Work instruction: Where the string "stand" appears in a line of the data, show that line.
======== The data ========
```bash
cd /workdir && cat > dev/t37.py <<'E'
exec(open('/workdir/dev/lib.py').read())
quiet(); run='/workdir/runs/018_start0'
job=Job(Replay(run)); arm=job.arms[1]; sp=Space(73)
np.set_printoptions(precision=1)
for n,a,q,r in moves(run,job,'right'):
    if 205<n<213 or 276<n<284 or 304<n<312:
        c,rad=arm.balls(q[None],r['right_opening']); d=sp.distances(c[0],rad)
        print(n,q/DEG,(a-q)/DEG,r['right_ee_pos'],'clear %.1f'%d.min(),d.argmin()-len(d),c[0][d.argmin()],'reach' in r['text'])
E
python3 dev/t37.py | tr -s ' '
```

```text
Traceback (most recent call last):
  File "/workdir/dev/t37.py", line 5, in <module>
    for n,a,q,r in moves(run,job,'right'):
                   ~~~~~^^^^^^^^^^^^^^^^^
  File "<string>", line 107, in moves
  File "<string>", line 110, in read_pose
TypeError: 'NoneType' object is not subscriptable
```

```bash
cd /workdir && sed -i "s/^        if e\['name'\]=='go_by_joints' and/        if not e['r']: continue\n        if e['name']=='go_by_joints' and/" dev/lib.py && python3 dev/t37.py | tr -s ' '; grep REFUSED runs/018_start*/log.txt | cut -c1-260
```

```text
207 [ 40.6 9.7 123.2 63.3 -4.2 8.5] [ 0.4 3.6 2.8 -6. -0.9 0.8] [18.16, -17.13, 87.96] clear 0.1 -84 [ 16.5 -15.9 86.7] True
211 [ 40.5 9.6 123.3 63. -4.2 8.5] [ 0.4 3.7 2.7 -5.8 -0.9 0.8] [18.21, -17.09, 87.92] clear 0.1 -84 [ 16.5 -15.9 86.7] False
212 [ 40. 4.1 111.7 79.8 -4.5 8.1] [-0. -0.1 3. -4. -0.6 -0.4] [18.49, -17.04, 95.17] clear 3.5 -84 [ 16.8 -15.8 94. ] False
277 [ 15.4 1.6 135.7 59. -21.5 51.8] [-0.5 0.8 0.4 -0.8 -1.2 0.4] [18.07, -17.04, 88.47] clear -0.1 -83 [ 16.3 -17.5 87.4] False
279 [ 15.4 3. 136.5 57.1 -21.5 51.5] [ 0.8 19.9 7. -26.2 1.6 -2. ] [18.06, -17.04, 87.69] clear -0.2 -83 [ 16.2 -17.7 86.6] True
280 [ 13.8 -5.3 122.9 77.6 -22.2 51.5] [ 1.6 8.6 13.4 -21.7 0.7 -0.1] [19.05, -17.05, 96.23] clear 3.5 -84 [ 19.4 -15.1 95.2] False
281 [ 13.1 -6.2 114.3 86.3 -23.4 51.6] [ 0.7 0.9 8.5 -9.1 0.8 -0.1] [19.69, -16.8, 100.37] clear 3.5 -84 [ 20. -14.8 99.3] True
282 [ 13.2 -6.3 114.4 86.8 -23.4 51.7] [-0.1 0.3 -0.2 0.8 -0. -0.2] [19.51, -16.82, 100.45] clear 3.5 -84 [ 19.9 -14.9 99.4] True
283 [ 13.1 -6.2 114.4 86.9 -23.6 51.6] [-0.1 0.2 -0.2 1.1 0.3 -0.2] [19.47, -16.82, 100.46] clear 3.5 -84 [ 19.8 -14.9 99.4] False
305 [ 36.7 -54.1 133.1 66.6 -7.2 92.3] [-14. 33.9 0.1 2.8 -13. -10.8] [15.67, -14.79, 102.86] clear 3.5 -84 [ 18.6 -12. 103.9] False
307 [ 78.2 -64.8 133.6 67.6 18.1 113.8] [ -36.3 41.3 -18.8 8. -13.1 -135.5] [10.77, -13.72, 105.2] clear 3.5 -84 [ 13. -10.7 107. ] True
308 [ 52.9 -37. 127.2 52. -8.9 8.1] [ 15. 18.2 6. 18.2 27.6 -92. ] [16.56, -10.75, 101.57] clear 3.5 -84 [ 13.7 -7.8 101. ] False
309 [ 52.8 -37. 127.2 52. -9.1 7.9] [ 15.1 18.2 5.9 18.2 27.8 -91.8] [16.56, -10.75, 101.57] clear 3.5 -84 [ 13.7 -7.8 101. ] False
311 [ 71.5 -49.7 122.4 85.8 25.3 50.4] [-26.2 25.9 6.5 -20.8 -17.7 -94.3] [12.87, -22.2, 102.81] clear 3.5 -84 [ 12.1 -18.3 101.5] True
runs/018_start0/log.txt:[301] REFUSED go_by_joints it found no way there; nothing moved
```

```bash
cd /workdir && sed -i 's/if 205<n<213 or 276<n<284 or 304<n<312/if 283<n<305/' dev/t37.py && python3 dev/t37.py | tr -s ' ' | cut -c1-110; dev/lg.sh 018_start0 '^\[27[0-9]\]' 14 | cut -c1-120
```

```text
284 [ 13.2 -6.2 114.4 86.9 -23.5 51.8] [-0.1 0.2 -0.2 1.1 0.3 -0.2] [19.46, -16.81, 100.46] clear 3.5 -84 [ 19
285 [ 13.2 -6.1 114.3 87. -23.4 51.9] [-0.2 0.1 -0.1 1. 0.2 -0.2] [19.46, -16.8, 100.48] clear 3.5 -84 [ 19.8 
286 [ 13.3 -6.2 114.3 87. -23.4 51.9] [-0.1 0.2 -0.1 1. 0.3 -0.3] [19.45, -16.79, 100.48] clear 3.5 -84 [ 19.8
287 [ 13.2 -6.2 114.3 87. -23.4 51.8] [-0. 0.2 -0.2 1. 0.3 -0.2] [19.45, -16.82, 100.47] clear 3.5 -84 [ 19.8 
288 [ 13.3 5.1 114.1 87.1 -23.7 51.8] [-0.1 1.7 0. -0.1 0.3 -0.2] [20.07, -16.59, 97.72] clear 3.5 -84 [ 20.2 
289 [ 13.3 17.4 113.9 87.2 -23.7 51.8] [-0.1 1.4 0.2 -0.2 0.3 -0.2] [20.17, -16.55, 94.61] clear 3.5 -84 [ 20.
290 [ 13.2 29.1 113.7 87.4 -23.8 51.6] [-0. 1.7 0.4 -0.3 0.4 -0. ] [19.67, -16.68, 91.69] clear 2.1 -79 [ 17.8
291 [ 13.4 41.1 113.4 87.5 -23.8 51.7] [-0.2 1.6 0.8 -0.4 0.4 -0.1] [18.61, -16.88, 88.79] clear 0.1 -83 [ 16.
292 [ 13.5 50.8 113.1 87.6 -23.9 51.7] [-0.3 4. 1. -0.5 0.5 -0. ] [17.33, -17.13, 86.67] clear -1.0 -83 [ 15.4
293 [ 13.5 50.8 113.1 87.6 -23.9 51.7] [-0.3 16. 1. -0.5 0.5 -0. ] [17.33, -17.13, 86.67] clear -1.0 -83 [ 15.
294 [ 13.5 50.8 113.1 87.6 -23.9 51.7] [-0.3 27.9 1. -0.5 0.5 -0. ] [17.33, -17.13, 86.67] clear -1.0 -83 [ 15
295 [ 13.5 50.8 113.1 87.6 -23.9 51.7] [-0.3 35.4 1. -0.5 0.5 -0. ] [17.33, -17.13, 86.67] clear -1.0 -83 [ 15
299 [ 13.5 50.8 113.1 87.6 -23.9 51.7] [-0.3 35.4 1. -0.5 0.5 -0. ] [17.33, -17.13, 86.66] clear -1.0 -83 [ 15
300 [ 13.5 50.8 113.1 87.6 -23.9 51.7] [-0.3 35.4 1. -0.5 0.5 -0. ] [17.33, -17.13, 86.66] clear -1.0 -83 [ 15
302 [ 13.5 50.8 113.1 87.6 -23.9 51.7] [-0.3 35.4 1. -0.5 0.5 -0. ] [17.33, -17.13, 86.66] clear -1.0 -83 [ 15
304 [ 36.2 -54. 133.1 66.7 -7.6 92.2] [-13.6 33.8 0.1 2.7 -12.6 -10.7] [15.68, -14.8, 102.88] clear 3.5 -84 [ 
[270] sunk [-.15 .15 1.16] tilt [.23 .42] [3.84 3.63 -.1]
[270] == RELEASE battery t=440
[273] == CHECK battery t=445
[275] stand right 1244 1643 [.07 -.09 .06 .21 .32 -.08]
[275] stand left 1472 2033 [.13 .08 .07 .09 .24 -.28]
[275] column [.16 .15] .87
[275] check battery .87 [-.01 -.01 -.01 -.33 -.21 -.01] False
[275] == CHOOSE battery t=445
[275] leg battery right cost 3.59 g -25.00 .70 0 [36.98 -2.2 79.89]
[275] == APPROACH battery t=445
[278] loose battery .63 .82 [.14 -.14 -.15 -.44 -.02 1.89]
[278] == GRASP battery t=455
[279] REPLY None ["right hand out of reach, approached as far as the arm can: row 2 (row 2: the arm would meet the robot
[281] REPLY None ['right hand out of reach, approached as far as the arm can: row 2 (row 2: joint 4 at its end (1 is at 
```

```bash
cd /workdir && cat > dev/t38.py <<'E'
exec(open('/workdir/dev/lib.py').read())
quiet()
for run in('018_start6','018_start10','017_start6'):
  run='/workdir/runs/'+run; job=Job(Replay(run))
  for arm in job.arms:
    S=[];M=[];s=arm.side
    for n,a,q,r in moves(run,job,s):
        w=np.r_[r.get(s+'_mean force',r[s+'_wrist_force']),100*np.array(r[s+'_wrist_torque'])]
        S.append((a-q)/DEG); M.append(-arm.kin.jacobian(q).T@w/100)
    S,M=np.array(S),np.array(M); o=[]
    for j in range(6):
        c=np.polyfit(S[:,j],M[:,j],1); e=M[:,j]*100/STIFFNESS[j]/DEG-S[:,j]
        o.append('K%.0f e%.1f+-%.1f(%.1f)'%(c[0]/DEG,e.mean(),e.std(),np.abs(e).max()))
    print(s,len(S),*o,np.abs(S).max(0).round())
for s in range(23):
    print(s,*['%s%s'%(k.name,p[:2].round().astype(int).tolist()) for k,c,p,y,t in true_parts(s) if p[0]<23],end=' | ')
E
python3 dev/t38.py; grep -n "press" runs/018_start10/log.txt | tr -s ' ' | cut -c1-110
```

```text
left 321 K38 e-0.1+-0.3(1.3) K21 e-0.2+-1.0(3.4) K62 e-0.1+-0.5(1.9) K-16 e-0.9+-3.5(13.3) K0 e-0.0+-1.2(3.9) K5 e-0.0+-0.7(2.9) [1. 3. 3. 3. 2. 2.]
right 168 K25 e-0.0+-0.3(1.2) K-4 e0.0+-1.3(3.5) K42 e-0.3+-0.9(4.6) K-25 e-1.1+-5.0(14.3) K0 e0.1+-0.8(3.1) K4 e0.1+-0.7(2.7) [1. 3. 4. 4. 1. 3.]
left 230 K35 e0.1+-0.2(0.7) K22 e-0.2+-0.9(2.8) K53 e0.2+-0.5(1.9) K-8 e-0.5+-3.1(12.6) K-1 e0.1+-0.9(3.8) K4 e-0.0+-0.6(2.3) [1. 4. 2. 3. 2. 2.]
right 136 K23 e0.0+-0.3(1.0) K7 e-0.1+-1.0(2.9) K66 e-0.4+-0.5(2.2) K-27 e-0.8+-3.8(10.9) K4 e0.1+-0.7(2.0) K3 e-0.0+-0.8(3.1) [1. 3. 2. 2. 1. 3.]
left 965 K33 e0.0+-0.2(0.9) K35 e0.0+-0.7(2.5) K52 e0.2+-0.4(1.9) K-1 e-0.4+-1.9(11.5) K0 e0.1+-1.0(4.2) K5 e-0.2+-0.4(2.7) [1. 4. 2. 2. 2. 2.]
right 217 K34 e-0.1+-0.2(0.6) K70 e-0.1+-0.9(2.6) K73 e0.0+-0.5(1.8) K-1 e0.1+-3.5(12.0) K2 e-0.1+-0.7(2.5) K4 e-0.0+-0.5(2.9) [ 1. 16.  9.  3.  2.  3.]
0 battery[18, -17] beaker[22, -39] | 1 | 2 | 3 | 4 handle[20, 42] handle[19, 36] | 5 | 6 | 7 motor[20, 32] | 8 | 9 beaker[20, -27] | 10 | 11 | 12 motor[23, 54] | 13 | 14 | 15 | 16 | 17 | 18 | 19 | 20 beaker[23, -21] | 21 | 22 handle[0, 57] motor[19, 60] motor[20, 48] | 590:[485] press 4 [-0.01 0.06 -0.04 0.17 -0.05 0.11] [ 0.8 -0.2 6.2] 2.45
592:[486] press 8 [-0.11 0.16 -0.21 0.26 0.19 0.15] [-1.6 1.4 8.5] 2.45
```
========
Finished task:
[275] stand right 1244 1643 [.07 -.09 .06 .21 .32 -.08]
[275] stand left 1472 2033 [.13 .08 .07 .09 .24 -.28]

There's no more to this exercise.